A ti não te diz nada, mas para mim há tanto nessas duas cores, uma espécie de voragem que nos atrai nelas, e eu penso que isto é uma das razões por que me tornei escritor, porque eu sinto essa voragem tão forte, e compreendo que é importante, mas não tenho palavras para a expressar, e por isso não sei o que é. Tentei, e capitulei. Os livros que publiquei são essa capitulação. Um dia poderás lê-los, e talvez possas entender o que quero dizer. O sangue que circula nas veias, a erva que cresce na terra, as árvores, oh as árvores que se agitam no vento.
Esta maravilha, que em breve irás encontrar e poder ver, é muito fácil de perder de vista, e existem tantas maneiras de o fazer como existem seres humanos. É por isso que escrevo este livro para ti. Quero mostrar-te o mundo tal como é, aqui mesmo à nossa volta, permanentemente. Só o fazendo posso eu mesmo captá-lo.
O que é que faz a vida ser digna de ser vivida?
Nenhuma criança faz esta pergunta. Para as crianças a vida é uma evidência. A vida fala por si própria: se é boa ou má, não tem nenhuma importância. É assim porque elas não veem o mundo, não avaliam o mundo, não refletem sobre o mundo, mas estão tão profundamente no mundo, que não fazem a separação entre ele e elas próprias. É só quando isso acontece, quando surge uma distância entre aquilo que elas são e o que o mundo é, que a questão se põe: o que é que faz a vida ser digna de ser vivida?
É a sensação de pressionar o puxador para baixo e abrir a porta, sentir se abre para dentro ou para fora nas dobradiças, sempre leve e fácil, e entrar noutro quarto?

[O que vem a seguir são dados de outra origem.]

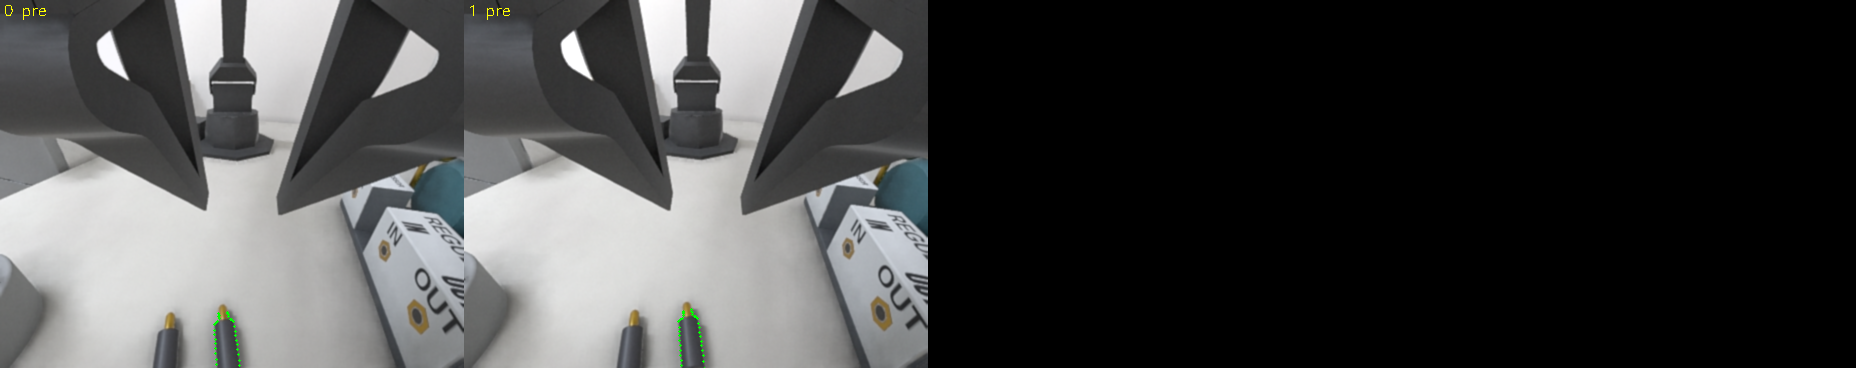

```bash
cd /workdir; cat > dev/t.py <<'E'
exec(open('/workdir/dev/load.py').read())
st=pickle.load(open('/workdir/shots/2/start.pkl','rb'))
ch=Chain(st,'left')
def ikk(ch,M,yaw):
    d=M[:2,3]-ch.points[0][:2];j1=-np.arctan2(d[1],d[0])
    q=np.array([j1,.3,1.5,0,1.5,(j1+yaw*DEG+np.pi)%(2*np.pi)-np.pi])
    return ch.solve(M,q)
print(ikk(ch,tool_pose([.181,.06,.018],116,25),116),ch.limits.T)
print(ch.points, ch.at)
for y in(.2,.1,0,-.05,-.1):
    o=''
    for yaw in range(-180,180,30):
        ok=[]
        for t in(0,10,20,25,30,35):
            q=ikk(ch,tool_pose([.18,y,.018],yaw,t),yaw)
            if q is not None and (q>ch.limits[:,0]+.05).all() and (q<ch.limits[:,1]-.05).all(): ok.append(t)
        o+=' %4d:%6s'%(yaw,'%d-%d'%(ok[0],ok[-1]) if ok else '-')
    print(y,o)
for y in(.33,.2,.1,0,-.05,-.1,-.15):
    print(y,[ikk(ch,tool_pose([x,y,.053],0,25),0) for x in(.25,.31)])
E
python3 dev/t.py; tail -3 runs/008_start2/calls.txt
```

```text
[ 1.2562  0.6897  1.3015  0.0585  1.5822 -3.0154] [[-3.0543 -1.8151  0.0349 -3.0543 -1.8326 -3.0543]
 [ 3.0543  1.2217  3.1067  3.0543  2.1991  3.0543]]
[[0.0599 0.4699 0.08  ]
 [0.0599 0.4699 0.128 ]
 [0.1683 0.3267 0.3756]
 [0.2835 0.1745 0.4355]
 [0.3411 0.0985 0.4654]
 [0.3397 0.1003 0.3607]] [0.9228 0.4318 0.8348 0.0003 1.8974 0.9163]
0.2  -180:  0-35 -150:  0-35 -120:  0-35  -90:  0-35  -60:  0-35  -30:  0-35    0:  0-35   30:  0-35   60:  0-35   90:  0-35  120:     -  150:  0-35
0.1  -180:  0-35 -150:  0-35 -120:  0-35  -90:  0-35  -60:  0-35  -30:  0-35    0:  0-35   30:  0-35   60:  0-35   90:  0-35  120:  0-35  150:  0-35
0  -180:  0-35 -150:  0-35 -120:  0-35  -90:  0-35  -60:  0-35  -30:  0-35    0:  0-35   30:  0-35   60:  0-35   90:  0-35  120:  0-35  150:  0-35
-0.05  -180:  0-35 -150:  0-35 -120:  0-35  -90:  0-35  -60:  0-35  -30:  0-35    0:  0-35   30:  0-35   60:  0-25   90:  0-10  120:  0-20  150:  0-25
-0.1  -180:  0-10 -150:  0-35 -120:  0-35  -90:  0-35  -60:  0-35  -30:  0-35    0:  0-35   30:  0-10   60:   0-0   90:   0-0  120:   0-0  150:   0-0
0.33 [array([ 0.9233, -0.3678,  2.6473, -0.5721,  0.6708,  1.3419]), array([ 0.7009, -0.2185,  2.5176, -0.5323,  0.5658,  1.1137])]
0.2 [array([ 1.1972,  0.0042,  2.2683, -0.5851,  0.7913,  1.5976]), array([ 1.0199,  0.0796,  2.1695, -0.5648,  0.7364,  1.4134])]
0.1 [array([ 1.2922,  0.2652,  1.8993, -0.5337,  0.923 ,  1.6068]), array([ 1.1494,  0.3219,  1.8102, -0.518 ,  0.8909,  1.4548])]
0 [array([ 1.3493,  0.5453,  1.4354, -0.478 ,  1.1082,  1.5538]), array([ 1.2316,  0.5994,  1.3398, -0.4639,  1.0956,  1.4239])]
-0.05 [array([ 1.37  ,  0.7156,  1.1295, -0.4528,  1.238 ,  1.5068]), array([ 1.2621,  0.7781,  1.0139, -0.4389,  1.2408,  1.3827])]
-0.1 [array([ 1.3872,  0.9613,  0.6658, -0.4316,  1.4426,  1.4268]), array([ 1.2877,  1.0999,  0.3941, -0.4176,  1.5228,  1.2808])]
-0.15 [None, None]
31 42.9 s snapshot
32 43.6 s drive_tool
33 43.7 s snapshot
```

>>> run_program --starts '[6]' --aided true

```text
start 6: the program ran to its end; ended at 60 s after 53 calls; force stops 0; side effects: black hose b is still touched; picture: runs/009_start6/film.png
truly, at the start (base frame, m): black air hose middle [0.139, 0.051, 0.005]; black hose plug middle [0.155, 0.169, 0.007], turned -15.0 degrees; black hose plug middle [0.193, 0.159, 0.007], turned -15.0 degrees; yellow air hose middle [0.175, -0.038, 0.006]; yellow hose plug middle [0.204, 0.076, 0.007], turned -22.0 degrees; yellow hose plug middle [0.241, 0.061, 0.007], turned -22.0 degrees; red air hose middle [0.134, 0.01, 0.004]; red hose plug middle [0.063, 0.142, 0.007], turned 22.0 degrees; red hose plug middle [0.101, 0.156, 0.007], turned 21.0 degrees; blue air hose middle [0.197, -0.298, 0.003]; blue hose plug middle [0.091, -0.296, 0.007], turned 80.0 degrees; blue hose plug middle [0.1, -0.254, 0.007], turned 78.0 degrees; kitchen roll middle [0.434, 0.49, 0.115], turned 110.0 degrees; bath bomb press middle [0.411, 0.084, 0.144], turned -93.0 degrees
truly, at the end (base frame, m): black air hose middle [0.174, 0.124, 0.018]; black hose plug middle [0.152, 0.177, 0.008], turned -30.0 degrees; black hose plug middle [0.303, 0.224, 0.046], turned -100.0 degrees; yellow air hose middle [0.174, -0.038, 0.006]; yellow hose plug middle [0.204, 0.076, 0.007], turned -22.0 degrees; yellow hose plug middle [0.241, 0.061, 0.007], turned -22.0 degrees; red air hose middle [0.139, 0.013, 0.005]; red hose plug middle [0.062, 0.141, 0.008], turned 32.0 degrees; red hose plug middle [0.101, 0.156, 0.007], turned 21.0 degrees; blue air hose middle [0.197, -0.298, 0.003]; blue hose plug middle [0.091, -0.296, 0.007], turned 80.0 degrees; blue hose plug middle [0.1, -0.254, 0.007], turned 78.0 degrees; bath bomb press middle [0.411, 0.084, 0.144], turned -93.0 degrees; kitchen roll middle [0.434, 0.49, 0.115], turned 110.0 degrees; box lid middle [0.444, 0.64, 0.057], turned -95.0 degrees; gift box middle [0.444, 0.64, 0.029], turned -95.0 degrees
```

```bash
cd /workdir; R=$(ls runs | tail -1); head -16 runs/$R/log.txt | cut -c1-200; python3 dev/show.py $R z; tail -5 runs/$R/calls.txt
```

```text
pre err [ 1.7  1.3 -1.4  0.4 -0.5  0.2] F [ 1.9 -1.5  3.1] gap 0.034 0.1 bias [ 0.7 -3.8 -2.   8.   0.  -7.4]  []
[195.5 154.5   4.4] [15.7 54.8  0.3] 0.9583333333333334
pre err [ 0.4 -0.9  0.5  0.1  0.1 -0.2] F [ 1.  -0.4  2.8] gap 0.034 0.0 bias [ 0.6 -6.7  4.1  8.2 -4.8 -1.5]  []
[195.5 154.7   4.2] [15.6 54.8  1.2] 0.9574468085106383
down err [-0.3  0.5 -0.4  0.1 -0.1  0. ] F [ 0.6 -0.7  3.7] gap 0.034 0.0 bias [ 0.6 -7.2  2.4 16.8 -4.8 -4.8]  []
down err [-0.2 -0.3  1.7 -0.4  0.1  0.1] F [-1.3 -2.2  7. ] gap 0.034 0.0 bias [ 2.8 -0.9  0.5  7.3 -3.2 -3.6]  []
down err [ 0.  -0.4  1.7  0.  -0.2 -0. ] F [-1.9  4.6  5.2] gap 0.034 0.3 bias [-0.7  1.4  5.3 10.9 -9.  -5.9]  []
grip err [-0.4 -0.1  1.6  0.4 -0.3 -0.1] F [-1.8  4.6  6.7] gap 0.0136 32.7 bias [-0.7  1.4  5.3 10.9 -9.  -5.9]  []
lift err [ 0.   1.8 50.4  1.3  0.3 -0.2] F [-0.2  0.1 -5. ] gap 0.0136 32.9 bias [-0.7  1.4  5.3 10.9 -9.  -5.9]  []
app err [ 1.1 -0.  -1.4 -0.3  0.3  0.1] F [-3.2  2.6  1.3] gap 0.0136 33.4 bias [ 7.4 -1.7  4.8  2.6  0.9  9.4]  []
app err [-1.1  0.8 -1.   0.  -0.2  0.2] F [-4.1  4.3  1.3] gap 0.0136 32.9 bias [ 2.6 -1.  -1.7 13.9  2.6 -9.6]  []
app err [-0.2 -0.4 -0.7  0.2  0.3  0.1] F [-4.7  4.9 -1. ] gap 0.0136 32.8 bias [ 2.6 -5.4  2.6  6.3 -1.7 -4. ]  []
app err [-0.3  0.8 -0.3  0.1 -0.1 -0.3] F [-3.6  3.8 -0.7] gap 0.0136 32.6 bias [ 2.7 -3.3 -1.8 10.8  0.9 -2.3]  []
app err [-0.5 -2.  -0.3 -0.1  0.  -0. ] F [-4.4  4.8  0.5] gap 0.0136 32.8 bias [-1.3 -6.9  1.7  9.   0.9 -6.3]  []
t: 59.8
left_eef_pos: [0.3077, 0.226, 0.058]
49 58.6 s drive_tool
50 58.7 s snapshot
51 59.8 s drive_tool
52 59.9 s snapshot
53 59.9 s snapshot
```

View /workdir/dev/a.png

Sim, a porta abre como uma asa, e apenas isso já faz a vida ser digna de ser vivida.
Se uma pessoa já viveu muitos anos, a porta é uma evidência. A casa é uma evidência, o jardim é uma evidência, o céu e o mar são evidências, a própria lua, que se suspende sobre os telhados e os ilumina de noite, é uma evidência.
O mundo fala por si próprio, mas não o escutamos, e como já não estamos profundamente nele e o sentimos como uma parte de nós mesmos, é como se ele desaparecesse. Abrimos a porta, mas nada significa, não é nada, é apenas uma coisa que fazemos para passar de um quarto para outro.
Quero mostrar-te o nosso mundo, tal como ele é agora: a porta, o chão, a torneira e a pia, a cadeira de jardim junto à parede, debaixo da janela da cozinha, o sol, a água, as árvores. Tu irás vê-lo da tua própria maneira, virás a ter as tuas próprias experiências, e a viver a tua própria vida, portanto é evidente que acima de tudo é por minha causa que o faço: mostrar-te o mundo, faz a minha vida digna de ser vivida.